The lyrics video for "Ampun Bang Jago 2" premiered on YouTube on 4 February 2021. It features Dorongpangalo and Salikara, wearing masks, DJ-ing at the rooftop of a pink-coloured metropolitan building. The music video for "Ampun Bang Jago 2" is set to be released sometime in the future. The music video, specifically, is a partnership with the Bitung Police, as well as Bitung content creator Indra Dunggio, known by his pseudonym as Preman Pinokalan ("Pinokalan Thug").

==Reception==

===Popularity on TikTok===
The song became viral and became a signature song in the duo's village's "Disko Tanah" community. Not long later, the song became an available track for TikTok users to use on their videos. "Ampun Bang Jago" is their second viral song that is also used on TikTok, after "Anjing Kacili" ('Little Dog'), although Dorongpangalo did not expect the hype. It was also used by protesters during the Indonesia omnibus law protests. In addition, the song gifted Dorongpangalo and Salikara a partnership with a "famous" record label in 2017. As of "Ampun Bang Jago", the duo had created 60 songs, divided into five albums. Acknowledging the existence, YouTube Rewind Indonesia 2020 also partially used the song.

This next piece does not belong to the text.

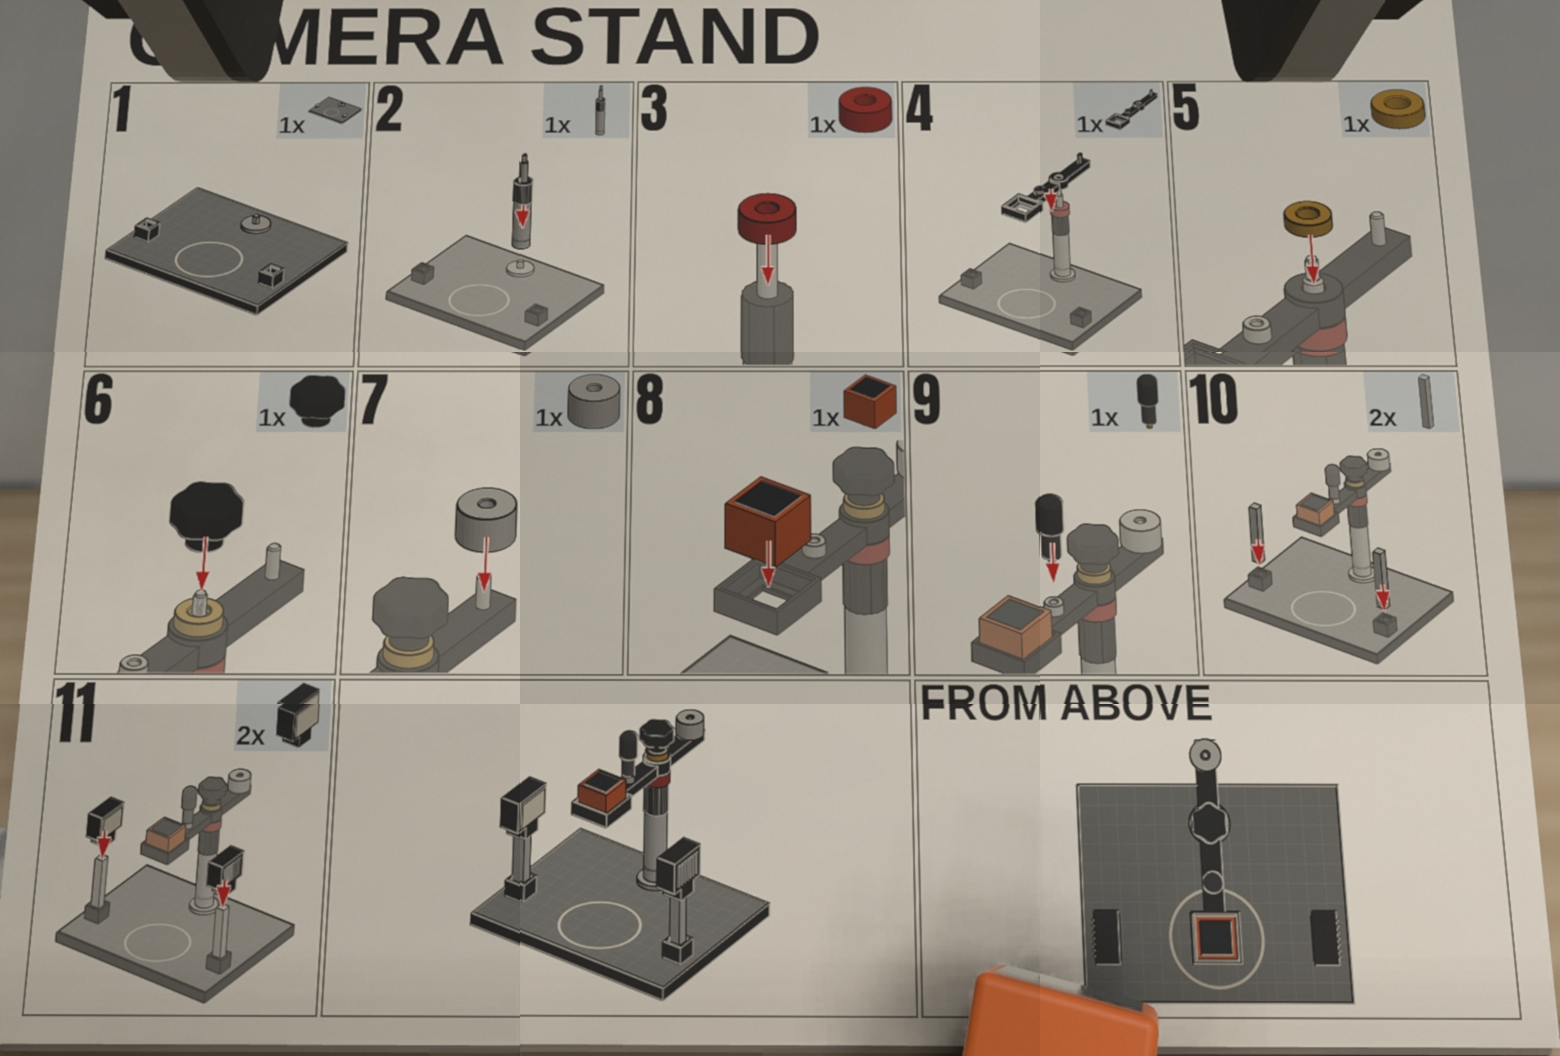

The song also received international popularity. On 8 October 2020, the TikTok account of football club West Ham United F.C. made a video using the song. As of 13 October 2020, it garnered 1.2 million views and 110.1 thousand likes, making it the most-viewed video from the account.

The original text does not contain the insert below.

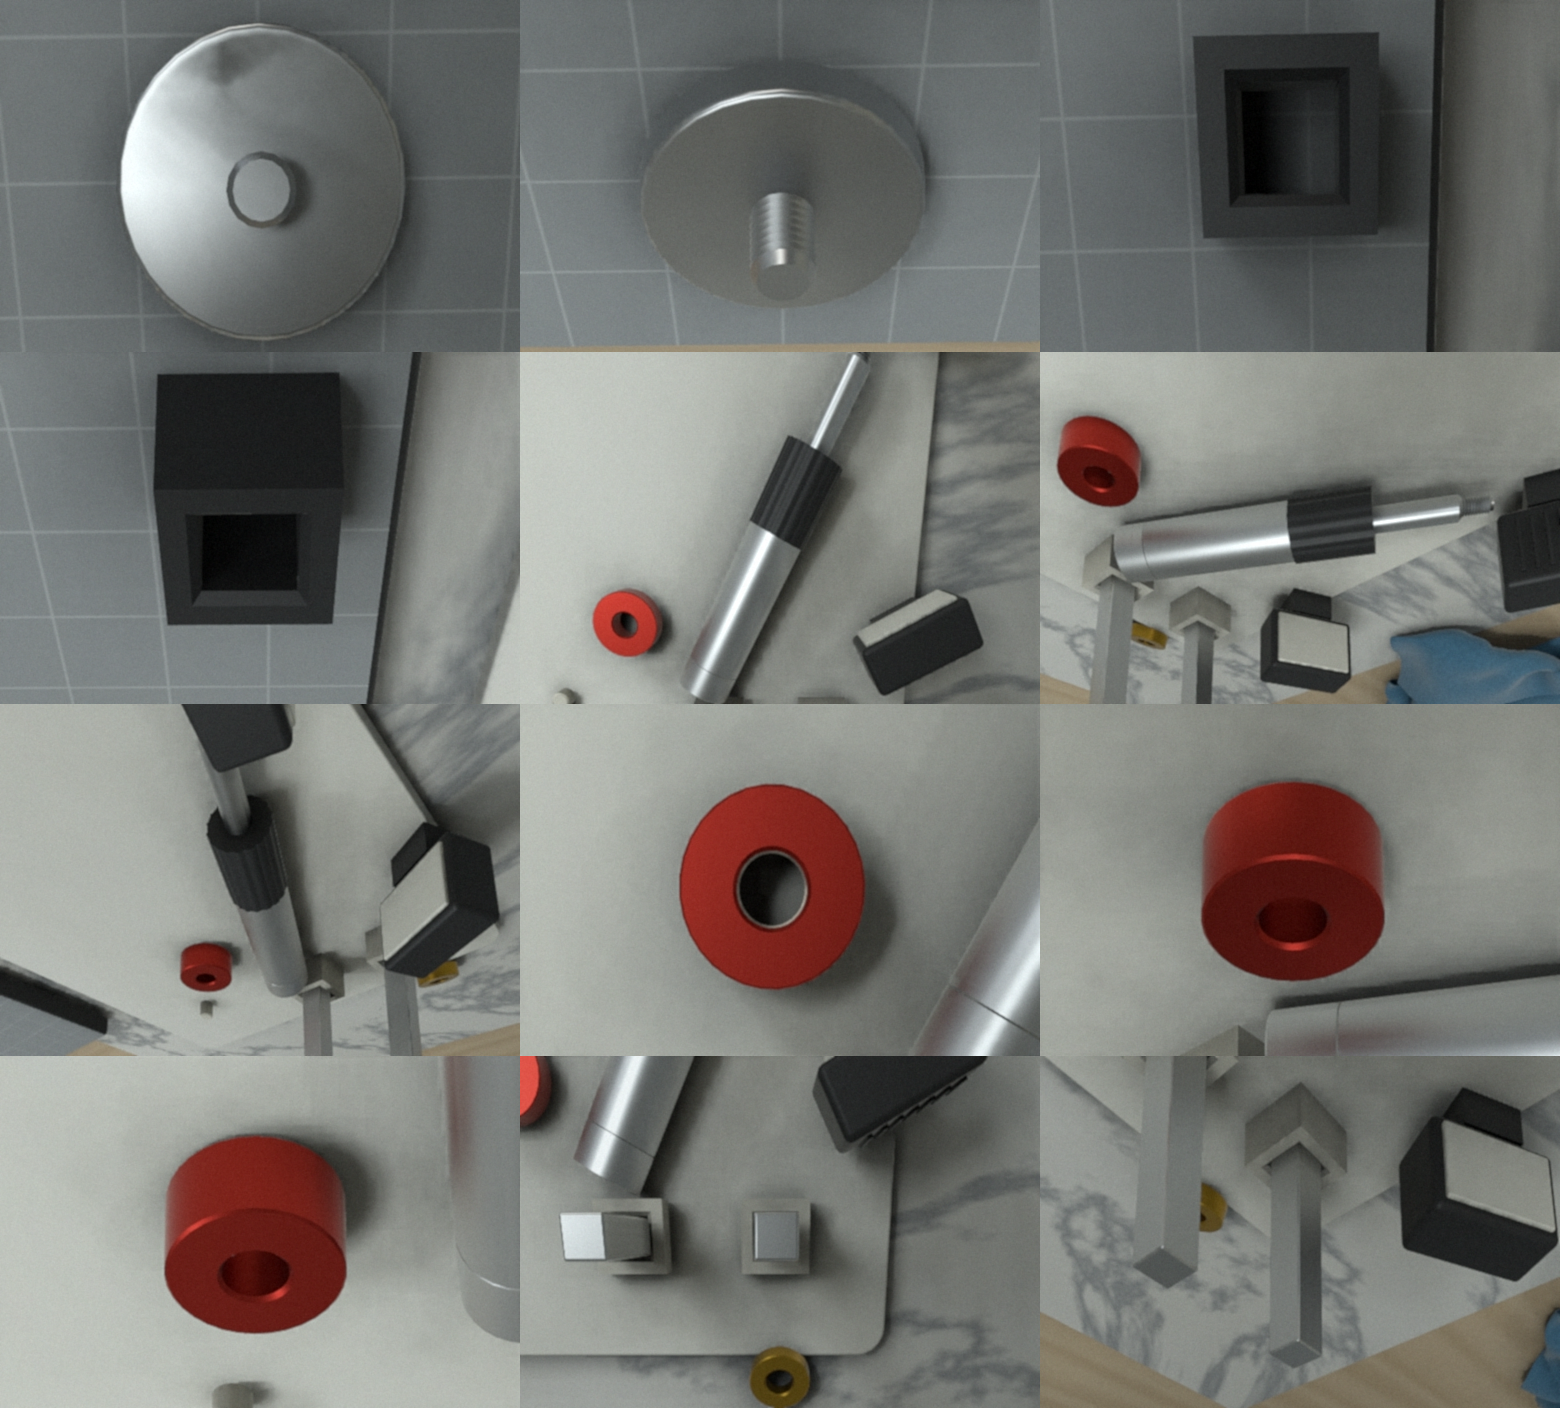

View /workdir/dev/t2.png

===Video during the Myanmar coup d'état===
 The song received global attention after 26-year-old exercise instructor Khing Hnin Wai filmed an aerobics video in the capital Naypyidaw, amid the 2021 Myanmar coup d'état. A convoy of heavily armed military vehicles are seen in the background approaching the nation’s parliament while the song reaches its climax. The video was described by NPR as surreal. Posted on her Facebook, the video became viral and was met with mixed opinions: while its symbolism was lauded, Myanmar military supporters thought of the video as an insult. It has been widely used on Reddit, with Hnin Wai being photoshopped to photos of various historical events.

Responding to the video, Dorongpangalo hoped that "Ampun Bang Jago" proves to international audiences that Indonesian songs—particularly those from eastern Indonesia—can be enjoyable too, and for Indonesian singers to continue their works "to enliven the homeland's musical reputation."

===Remix===

"Ampun Bang Jago
Tapi bo'ong
Si kecil mulai aktif"

— Changes of lyrics on the remix version features a plot twist,
featuring a reference to an Internet meme originating from a milk advertisement

Due to the song's popularity, upon requests from fans, and under the will to collaborate with fellow Bitung content creators, the duo announced a sequel single, "Ampun Bang Jago&nbps;2". The remix features a different audio mixing style; for example, the sound drop at the start of the song are replaced by sirens. Because of the easiness, it was made within three days. There are also changes to the lyrics, with a plot twist at the end, saying "Tapi bo'ong", meaning "It's a lie". Dorongpangalo stated that the sequel is merely "for fun" and does not have as many sarcastic elements as its predecessor.